К пленникам подошел еще один вьетнамец. Низенький и кривоногий. В свободно болтающемся балахоне. Поклонился. Осмотрел раны, поскреб их деревянной, в форме лопаточки, палочкой, взбрызнул какой-то жидкостью, густо смазал невозможно вонючей мазью, накрыл какими-то напоминающими лопухи листами. Поклонился. И ушел.
— Вежливый, гад!
Конвой принес и раздал лепешки и чашечки с рисом.

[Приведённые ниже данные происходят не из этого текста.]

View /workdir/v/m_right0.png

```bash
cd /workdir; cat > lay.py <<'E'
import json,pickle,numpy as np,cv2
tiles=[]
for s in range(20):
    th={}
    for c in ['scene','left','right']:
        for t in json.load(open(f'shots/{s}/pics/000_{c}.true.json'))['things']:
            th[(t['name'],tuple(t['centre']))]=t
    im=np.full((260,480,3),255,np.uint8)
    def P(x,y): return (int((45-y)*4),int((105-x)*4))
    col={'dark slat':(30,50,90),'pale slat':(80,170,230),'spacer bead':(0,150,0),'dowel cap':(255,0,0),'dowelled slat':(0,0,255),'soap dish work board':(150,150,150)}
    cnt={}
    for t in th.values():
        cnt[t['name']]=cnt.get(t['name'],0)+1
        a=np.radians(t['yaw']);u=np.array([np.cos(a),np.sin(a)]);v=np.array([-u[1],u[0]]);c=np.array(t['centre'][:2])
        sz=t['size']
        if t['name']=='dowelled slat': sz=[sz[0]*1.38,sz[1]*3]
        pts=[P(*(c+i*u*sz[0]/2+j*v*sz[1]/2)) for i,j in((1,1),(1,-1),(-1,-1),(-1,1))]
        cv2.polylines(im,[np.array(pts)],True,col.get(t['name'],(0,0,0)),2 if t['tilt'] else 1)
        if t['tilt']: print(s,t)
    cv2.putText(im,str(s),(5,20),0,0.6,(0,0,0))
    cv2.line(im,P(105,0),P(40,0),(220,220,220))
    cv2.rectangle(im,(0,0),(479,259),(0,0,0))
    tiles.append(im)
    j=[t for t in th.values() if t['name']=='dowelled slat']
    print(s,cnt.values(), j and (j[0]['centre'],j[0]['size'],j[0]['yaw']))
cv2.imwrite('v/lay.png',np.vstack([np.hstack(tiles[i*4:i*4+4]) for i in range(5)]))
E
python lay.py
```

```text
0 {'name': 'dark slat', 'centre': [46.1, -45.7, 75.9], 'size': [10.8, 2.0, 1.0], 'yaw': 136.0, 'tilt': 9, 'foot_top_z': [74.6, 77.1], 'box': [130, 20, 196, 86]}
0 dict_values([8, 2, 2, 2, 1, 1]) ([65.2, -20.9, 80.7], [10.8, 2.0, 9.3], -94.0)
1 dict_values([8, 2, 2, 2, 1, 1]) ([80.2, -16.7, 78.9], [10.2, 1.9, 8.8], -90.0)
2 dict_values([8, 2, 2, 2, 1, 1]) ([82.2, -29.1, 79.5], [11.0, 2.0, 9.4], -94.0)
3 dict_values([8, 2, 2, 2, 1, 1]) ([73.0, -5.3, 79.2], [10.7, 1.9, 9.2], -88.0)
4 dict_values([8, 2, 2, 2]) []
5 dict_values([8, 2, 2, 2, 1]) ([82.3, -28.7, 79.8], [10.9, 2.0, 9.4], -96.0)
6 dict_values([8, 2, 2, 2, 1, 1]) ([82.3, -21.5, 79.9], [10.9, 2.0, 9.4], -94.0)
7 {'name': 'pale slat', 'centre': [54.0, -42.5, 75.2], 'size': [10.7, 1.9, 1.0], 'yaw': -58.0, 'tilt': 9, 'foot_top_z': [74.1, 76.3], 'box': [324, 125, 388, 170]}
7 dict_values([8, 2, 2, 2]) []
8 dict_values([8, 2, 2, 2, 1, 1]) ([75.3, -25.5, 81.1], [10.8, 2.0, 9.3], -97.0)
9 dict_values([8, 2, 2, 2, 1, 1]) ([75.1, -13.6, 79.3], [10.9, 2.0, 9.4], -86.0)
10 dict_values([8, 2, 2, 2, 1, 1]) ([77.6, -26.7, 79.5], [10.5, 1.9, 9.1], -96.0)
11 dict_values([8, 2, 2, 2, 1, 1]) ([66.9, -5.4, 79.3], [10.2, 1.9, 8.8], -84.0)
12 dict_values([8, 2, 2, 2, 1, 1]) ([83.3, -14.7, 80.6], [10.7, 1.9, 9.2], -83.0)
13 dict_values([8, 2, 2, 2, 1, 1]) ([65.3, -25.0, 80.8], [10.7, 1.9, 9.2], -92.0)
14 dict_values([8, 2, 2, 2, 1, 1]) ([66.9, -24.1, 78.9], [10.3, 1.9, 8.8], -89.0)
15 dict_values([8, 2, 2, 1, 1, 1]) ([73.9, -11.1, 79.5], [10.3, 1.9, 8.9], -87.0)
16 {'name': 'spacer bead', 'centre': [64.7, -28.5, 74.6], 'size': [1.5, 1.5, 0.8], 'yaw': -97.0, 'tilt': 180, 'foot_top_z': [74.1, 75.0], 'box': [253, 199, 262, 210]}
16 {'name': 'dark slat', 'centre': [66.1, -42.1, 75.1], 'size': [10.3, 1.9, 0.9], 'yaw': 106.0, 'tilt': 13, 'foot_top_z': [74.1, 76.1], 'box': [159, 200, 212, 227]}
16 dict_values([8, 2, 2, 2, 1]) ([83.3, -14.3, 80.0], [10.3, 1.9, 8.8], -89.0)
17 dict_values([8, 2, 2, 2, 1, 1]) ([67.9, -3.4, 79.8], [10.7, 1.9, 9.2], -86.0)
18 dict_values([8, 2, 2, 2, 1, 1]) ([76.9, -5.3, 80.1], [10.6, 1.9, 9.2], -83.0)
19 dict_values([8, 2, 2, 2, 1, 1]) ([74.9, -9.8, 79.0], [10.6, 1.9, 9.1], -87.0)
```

— Сволочи, — оценил их усилия Кудряшов.
— Почему сволочи они? — удивились американцы.
— После поймете.
— Почему сволочи?
— Потому что нам до того, чтобы отмучиться, всего шажок оставался. Маленький. Мы бы завтра к утру уже далеко были… А они нас реанимировали. Мерзавцы!
— Интересно, зачем?
— А они скажут. Не расстраивайся… Очередной вьетнамец очень долго и очень внимательно осматривал руки узников. И даже замерял их палочкой. А потом с помощью долота и длинного ножа расширил и углубил отверстия в колодках. И даже зачистил их напильником.
— А просто руки связать они не могут?
— У них свои традиции. Или с веревками напряженка.
— Я бы знал — со своими приехал… После обеда пленников снова подвели к колодкам, снова заставили сесть, засунули руки в отверстия и закрыли обе половины. Теперь рукам было чуть свободней, но еще больней. Потому что соприкасаться с деревом приходилось разбитой кожей. А вернувшееся в жизнь сознание воспринимало боль как новую. К которой еще не привыкло.
— Вот это я и имел в виду. Когда говорил, что лучше было бы сдохнуть…
До вечера пленников никто не тревожил. Вечером еще раз накормили. И еще раз смазали раны на руках и ногах. И даже сводили в туалет. Что вообще, после оправки куда придется, показалось роскошью.
— Чего они хотят?
— Женить нас. На местных аборигенках. Чтобы их племя в росте прибавило.
— Тогда я готов. Женитьба лучше колодок, — согласился Пивоваров.
— Ты же раньше говорил — лучше умереть.
— Умереть, конечно, лучше. Но они, паразиты, все равно умереть не дадут…
Вечером конвойный привычным жестом ткнул в крайнюю пару пленников.